When a beneficiary, or a third party on behalf of the beneficiary, makes a partial payment of an amount due the provider, which is not specifically identified as to which debt it is intended to satisfy, the PRM 15-1, Chapter 3, Section 326 requires that the payment is to be applied proportionately to Part A deductibles and coinsurance, Part B deductibles and coinsurance and non-covered services. The basis for pro-ration of partial payments is the proportionate amount of amounts owed in each of the categories.
Reduction of bad debts
The CFR at 42 CFR 413.89(h) provides for the limitation on bad debts for hospitals. This limitation is a reduction of the total allowable bad debts. The reductions of bad debts for each component are discussed in PRM 15-2, Section 4000 – 4070.
CMS clarifies Medicare bad debt policy related to accounts at a collection agency
Providers must follow all of the criteria for allowable bad debt as described in 42 CFR 413.89(e) and Chapter 3, Section 308 and Section 310 of the Provider Reimbursement Manual. According to these criteria, a provider must establish that reasonable collection efforts were made. A provider must establish that the debt is uncollectible when claimed as worthless and use sound business judgment to establish that there is no likelihood of recovery at anytime in the future.
It has been longstanding CMS policy that a provider cannot have determined that a debt was uncollectible and could not have established that there was no likelihood of recovery while the account is still at the collection agency 42 CFR 413.89 (e) . PRM 15-2, Chapter 3, Section 310.A of the PRM clearly states that “A provider’s collection effort may include the use of a collection agency in addition to https://www.cms.gov/Regulations-and-Guidance/Guidance/Manuals/Downloads/P151_03.zip or in lieu of subsequent billings, follow-up letters, telephone, and personal contacts.”
Until a provider’s reasonable collection effort (including the use of a collection agency as well as in-house efforts) has been completed, Medicare bad debts may not be deemed as uncollectible Chapter 3, Section 310.2 of the PRM, presumption of non-collectibility provides that, “If after reasonable and customary attempts to collect a bill, the debt remains unpaid for more than 120 days from the date the first bill is mailed to the beneficiary, the debt may be deemed uncollectible.” However, PRM 15-1, Chapter 3, Section 310.2 must be read within the context of the regulations and Section 310 . As noted above, the manual makes it clear that CMS deems the use of a collection agency to be part of the provider’s ongoing collection effort, and as long as the debt remains with a collection agency (even if more than 120 days), the debt cannot be deemed “uncollectible.” Therefore, in accordance with the regulation/policy in effect prior to the moratorium, effective August 1,1987, until a provider’s reasonable collection efforts have been completed, including both in-house efforts and the use of a collection agency, unpaid deductible and coinsurance amounts cannot be recognized as a Medicare bad debt.
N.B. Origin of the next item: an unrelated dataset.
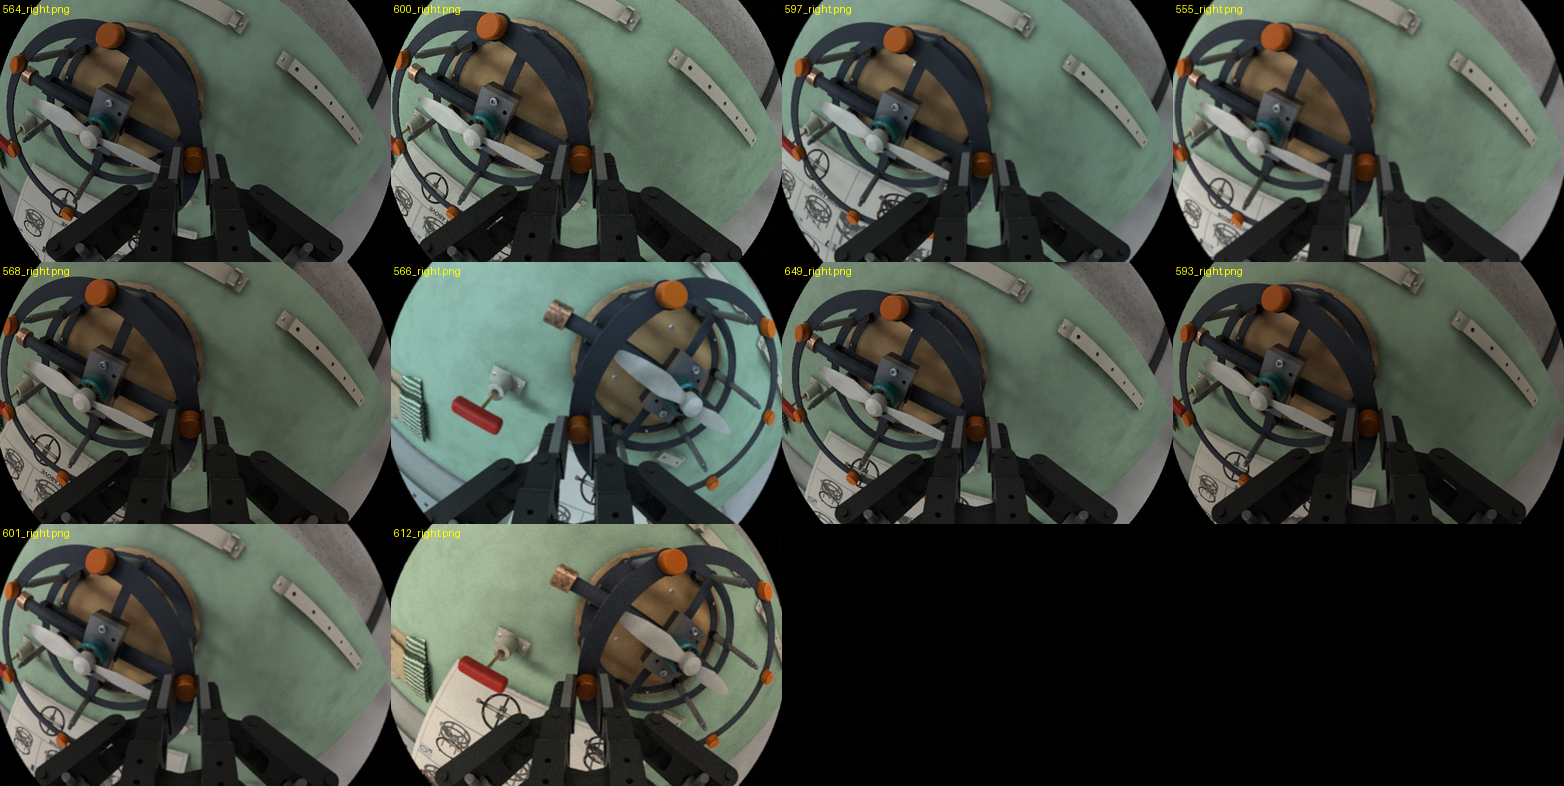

Must-Bill Policy for Reimbursement of Dual Eligible Bad Debts
With the exception of Puerto Rico providers and IMD (Institution of Mental Disease) patients ages 21 – 64, before a “dual-eligible” bad debt can be claimed, CMS requires the provider to bill a patient or entity legally responsible for the patient’s bill with respect to those deductibles and coinsurance owed by “dual-eligible” patients. Title XIX eligible bad debts are commonly classified as “crossovers” or “dual-eligibles”. This type of bad debt pertains to a patient that has Medicaid and Medicare eligibility.
Section 1905(p) (3) of the Social Security Act imposes liability for cost-sharing amounts for “dual-eligibles”. It allows the State to limit the cost-sharing if the Medicaid rate is lower than what Medicare would pay for the service. However, whether the State owes part or none of the deductible or coinsurance, a bad debt cannot be claimed for reimbursement until the provider bills the State and the State refuses payment (with a State Remittance Advice).